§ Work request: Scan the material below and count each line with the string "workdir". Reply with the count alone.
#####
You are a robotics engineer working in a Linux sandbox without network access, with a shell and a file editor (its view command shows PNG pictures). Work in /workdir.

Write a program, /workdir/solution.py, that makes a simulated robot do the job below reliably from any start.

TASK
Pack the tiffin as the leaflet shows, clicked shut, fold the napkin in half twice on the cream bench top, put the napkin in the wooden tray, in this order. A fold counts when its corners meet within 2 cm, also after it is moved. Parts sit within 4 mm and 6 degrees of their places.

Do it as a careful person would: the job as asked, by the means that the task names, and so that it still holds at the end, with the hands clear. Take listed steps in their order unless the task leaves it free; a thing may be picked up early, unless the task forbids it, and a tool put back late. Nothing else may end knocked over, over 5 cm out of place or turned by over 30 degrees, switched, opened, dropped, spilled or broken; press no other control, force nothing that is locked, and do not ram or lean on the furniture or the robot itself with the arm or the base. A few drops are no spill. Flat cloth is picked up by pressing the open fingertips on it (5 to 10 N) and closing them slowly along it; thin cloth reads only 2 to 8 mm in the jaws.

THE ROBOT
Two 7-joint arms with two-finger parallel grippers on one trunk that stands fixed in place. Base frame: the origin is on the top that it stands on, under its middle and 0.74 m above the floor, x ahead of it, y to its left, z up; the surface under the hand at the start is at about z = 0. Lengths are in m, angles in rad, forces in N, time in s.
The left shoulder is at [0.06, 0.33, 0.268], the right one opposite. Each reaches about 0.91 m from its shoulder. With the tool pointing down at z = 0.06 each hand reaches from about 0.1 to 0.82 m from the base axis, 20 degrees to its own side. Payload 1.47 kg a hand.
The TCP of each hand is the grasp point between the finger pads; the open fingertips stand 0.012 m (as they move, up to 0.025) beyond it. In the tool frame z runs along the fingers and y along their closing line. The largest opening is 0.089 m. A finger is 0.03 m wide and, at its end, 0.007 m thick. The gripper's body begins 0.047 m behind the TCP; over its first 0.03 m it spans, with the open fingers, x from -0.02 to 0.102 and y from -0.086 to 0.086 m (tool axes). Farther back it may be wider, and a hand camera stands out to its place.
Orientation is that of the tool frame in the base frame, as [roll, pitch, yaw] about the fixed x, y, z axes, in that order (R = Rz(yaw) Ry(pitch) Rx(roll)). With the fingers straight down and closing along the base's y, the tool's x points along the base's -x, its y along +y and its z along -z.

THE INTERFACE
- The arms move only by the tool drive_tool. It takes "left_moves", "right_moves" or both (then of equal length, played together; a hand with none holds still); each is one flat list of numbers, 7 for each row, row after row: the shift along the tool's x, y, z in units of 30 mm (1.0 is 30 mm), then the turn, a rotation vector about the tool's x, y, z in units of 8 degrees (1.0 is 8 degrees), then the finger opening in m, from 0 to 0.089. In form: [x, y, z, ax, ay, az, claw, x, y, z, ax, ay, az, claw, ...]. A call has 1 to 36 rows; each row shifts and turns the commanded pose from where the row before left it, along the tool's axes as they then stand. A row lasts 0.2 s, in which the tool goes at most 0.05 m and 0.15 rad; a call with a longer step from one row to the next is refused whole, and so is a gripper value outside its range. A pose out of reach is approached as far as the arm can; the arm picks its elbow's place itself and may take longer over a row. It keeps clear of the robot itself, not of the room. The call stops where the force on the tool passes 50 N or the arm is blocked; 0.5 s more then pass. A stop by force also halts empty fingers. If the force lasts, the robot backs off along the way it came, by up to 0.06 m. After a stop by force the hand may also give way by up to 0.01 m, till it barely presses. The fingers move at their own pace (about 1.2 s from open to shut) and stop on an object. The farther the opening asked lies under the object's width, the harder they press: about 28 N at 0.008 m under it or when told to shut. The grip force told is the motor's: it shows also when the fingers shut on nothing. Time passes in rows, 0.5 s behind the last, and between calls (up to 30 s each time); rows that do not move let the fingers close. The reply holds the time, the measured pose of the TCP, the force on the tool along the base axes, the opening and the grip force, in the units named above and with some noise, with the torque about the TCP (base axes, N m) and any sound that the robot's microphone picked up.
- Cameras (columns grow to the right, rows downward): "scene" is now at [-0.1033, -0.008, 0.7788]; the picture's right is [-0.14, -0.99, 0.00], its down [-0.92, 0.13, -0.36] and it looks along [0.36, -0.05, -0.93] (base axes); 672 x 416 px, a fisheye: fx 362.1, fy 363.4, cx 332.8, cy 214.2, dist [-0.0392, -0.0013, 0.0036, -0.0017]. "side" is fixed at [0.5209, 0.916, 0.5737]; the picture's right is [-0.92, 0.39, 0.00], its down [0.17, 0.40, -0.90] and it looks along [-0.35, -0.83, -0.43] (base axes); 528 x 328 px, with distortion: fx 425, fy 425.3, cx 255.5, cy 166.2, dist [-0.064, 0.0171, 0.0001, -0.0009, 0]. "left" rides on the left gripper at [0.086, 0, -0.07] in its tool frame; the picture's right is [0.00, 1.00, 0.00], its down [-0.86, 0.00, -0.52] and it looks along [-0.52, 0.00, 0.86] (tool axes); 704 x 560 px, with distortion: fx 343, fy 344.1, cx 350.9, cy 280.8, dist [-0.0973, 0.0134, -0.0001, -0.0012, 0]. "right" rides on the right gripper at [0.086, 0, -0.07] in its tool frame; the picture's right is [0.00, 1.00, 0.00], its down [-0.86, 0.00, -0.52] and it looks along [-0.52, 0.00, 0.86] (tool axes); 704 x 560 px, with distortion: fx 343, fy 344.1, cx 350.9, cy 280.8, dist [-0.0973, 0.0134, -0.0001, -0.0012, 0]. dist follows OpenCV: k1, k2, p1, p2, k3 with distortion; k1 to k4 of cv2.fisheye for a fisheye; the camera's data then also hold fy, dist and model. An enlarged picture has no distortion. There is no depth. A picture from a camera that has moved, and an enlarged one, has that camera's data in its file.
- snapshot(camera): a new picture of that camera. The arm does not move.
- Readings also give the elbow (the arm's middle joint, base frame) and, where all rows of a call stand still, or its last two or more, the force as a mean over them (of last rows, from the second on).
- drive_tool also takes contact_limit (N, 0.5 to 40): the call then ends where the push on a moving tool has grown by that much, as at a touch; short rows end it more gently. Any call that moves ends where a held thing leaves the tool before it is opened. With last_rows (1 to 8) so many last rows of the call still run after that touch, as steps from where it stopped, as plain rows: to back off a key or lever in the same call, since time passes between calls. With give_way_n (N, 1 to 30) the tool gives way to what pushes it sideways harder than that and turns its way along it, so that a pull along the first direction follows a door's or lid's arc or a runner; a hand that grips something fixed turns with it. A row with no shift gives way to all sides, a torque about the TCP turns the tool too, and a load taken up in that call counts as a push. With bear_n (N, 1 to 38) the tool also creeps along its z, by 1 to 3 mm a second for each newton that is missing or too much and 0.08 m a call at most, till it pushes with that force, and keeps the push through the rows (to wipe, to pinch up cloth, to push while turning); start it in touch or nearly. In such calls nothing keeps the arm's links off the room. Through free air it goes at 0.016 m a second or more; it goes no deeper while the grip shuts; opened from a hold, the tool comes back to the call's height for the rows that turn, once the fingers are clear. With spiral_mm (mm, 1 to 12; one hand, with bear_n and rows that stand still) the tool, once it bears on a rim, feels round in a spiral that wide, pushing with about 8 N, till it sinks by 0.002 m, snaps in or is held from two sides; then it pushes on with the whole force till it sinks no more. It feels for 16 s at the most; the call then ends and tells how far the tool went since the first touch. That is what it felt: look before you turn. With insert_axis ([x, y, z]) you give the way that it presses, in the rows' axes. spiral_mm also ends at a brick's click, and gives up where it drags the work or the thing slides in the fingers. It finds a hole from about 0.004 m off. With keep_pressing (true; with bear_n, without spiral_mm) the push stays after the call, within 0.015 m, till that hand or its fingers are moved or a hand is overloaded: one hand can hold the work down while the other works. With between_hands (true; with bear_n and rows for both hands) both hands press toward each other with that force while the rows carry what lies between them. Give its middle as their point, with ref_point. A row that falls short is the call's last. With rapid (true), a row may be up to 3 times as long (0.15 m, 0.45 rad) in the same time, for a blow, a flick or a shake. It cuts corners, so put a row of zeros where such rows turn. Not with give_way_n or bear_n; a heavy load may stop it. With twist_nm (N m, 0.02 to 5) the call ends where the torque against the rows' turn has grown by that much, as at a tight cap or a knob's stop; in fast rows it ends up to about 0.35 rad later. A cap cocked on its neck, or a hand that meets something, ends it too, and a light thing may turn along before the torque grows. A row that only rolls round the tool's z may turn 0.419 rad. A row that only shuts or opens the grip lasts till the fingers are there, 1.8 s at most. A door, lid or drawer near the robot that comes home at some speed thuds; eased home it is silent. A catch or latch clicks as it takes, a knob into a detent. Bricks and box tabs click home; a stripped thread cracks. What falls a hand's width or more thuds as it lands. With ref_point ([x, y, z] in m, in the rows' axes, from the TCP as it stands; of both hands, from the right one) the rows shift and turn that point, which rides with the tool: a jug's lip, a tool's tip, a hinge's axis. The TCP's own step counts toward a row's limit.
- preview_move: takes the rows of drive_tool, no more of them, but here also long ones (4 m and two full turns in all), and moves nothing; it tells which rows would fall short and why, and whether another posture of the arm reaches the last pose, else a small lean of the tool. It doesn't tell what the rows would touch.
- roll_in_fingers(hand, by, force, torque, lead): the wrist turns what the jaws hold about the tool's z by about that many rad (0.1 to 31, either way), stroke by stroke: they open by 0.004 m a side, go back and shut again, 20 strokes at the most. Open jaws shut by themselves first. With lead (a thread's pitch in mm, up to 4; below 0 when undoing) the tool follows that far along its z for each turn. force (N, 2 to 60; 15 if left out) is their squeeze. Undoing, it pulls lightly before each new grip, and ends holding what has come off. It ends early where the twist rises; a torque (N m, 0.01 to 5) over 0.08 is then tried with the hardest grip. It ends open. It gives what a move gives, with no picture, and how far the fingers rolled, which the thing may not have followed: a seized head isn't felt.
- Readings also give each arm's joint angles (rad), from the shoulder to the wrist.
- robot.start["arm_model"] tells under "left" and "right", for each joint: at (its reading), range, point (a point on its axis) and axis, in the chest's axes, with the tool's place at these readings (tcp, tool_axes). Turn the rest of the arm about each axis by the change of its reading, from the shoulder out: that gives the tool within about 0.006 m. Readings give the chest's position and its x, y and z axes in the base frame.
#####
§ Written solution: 2